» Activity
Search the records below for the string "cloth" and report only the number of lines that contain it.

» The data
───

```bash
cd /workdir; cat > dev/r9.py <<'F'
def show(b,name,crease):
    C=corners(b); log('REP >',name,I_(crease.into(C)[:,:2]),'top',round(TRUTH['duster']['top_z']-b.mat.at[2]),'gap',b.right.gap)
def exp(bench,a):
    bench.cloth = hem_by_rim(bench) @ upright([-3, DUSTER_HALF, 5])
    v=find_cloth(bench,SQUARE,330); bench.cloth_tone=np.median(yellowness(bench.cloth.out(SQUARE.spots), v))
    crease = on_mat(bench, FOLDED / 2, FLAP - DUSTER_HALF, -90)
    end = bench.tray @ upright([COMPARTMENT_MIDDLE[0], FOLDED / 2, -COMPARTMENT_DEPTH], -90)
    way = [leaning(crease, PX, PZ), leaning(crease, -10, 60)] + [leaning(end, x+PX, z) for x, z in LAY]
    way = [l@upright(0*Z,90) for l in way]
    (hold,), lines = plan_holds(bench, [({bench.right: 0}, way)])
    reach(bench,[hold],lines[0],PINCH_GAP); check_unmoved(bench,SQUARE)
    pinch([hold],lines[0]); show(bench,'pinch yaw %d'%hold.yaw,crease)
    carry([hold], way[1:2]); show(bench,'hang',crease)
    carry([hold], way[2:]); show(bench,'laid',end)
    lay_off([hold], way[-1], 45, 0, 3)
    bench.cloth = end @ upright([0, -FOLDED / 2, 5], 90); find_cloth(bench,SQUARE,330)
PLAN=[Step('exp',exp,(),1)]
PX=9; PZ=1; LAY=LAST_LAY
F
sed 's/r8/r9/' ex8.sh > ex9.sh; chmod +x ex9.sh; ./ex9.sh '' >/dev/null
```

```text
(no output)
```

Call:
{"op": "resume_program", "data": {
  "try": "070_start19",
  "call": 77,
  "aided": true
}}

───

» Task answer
3